ML Repositories (referred to Repositories) in the portal are like respositories in Git, except they are for data. They store ML related data like runs, models, artifacts, etc.

Like in Git repositories, we can have Member, Editor and Admin roles, similarily ML Repositories also have these roles to define who can read and write data to the repository.

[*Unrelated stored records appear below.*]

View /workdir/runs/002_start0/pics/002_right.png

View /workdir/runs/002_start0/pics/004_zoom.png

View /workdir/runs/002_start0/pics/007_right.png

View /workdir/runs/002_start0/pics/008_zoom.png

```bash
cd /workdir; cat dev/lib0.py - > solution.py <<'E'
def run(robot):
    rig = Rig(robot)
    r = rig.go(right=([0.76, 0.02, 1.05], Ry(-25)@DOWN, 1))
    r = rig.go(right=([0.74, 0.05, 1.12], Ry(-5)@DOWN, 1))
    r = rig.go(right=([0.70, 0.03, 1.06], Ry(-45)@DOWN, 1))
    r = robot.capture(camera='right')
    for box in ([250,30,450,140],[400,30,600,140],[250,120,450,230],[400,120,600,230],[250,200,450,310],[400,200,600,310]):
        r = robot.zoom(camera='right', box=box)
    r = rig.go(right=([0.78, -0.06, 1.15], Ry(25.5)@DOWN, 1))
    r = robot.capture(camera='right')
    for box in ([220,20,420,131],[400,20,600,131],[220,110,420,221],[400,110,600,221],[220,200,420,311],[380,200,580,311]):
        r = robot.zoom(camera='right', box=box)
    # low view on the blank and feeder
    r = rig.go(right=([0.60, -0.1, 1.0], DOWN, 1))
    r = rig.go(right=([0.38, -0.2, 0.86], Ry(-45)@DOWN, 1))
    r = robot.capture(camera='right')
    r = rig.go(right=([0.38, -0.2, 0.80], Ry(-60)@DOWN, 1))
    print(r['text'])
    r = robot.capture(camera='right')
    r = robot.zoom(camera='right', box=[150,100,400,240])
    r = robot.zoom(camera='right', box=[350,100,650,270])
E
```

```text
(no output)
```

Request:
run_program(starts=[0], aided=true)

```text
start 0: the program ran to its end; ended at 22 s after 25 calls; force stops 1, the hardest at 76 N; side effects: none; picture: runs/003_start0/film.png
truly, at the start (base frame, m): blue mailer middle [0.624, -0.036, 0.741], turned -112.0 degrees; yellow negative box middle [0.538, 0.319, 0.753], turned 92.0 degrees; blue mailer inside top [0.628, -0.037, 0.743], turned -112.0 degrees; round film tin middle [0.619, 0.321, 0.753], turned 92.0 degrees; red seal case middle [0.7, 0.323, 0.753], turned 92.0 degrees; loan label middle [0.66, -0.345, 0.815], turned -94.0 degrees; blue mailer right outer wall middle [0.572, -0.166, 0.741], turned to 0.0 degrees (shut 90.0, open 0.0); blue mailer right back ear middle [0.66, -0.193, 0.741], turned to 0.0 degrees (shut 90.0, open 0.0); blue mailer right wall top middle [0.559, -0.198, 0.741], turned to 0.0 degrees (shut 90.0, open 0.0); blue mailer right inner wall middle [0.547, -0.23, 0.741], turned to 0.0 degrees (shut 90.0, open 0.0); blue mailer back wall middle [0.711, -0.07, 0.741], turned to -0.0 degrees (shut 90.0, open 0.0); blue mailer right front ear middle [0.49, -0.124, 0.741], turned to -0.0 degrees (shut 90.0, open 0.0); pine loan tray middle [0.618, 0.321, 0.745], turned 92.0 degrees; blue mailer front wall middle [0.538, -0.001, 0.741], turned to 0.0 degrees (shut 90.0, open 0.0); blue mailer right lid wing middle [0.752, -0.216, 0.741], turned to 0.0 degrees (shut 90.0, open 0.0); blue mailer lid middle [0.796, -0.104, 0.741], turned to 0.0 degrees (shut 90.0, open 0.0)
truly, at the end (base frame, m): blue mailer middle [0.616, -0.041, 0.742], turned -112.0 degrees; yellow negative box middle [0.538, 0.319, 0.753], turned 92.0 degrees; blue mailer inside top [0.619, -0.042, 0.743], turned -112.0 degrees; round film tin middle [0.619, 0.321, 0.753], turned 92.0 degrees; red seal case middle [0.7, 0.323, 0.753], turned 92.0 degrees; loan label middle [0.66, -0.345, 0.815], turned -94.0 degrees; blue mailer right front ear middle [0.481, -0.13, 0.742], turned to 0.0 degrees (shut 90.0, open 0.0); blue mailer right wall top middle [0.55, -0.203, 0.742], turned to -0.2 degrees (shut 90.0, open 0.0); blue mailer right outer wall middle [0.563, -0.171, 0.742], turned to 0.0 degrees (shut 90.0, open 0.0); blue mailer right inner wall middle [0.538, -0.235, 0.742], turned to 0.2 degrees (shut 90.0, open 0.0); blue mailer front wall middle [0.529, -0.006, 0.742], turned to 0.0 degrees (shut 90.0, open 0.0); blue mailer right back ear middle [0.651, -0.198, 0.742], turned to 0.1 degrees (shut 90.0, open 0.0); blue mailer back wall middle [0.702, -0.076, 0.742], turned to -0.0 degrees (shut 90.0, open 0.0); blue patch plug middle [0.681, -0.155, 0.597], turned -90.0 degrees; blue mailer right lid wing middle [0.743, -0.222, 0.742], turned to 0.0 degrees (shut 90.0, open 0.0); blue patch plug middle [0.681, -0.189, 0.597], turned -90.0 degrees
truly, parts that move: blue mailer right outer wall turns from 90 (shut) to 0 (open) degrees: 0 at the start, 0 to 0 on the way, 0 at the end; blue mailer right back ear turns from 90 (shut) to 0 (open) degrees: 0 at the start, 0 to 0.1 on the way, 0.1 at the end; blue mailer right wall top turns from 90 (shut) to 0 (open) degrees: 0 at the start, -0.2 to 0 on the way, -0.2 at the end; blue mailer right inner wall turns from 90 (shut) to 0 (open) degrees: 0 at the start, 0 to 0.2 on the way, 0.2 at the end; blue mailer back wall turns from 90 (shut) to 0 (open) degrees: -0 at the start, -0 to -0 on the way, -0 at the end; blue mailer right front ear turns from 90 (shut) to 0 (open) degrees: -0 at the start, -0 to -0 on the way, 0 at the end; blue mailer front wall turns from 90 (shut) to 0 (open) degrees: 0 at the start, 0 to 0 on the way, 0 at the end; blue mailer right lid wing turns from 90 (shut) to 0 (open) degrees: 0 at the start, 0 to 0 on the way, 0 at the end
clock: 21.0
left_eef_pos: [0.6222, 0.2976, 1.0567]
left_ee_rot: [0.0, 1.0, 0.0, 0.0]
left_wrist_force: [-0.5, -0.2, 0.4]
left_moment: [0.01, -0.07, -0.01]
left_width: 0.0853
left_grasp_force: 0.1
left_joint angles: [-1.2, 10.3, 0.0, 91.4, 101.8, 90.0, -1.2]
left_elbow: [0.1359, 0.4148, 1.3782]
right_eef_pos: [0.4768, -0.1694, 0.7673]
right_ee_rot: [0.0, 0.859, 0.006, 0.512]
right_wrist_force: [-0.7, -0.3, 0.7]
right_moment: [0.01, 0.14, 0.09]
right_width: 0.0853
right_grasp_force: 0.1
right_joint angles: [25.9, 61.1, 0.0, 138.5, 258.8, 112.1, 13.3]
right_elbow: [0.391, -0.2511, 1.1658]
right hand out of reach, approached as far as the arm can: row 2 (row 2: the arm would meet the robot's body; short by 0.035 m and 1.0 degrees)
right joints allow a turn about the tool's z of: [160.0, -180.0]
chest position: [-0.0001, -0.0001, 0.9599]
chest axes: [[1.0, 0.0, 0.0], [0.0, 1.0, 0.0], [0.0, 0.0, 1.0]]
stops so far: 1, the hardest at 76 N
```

Each repository is backed by a Blob Storage (S3, GCS, Azure Blob, MinIO, etc) to store the data in the repo. Hence, to create a ML Repo, we need to connect one or more Blob Storages to Truefoundry.

Two repositories can be linked to different paths within the same blob storage - however, one repository cannot be linked to multiple blob storages.

The key data entities that a ML repository can store are:

  • Models : Model comprises of model file and some metadata. Each Model can have multiple versions.
  • Artifacts : Artifact is a collection of files. Each Artifact can have multiple versions.
  • Prompts : Prompts are used to store the inputs to LLMs to use in applications / agents.
  • Runs : A run represents a single experiment which in the context of Machine Learning is one specific model (say Logistic Regression), with a fixed set of hyper-parameters. Metrics, and parameters (details below) are all logged under a specific run. A run can also have links to models, artifacts, prompts that were either created in that run or used in that run.
    • Parameters: Parameters or HyperParameters that define your experiment and Machine Learning model. For example, learning_rate, cache_size.
    • Metric: Metrics are values that help you to evaluate and compare different runs. For example, accuracy, f1 score.
    • Tags: Tags are labels for a run. A tag is represented by a string tag name and value. For example, env.